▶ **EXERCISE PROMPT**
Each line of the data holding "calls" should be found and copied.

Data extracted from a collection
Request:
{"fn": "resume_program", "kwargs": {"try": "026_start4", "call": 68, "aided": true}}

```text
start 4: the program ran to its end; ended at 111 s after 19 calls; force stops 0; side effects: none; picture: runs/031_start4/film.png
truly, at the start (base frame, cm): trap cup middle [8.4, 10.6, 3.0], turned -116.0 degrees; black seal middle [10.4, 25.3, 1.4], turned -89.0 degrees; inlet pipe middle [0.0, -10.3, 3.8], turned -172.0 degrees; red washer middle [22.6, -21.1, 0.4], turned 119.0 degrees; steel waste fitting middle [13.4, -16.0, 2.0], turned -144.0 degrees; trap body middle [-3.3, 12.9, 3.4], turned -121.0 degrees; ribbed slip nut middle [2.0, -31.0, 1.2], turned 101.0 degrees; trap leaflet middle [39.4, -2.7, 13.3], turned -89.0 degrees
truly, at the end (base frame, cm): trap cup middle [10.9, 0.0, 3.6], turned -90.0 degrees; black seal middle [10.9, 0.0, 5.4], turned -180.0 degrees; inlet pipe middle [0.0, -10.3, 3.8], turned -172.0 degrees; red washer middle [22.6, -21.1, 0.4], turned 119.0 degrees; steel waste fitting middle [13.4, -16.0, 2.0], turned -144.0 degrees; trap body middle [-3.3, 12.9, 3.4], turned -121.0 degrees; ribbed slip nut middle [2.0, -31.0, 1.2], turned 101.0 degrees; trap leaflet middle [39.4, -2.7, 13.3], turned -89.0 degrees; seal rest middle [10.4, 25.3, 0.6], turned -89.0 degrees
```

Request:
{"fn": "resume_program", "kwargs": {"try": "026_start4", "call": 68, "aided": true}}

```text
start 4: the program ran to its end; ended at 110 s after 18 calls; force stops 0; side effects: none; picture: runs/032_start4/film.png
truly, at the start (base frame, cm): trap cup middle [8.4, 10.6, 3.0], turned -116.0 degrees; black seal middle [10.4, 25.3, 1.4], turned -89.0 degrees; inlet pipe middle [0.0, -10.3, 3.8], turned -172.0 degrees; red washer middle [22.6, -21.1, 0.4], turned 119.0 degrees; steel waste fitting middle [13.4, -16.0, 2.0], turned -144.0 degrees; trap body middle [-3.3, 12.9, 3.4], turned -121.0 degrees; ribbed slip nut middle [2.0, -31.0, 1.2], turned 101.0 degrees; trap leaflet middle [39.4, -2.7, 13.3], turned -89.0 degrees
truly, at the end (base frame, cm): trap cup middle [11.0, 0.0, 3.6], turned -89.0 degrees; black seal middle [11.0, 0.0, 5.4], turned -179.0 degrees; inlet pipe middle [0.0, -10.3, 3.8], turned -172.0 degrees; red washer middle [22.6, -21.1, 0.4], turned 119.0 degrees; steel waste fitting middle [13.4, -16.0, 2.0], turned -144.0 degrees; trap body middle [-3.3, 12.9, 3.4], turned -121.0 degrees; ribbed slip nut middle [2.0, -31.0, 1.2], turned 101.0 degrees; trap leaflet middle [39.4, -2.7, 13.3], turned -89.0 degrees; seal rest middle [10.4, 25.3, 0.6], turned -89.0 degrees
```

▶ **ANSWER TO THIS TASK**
start 4: the program ran to its end; ended at 111 s after 19 calls; force stops 0; side effects: none; picture: runs/031_start4/film.png
start 4: the program ran to its end; ended at 110 s after 18 calls; force stops 0; side effects: none; picture: runs/032_start4/film.png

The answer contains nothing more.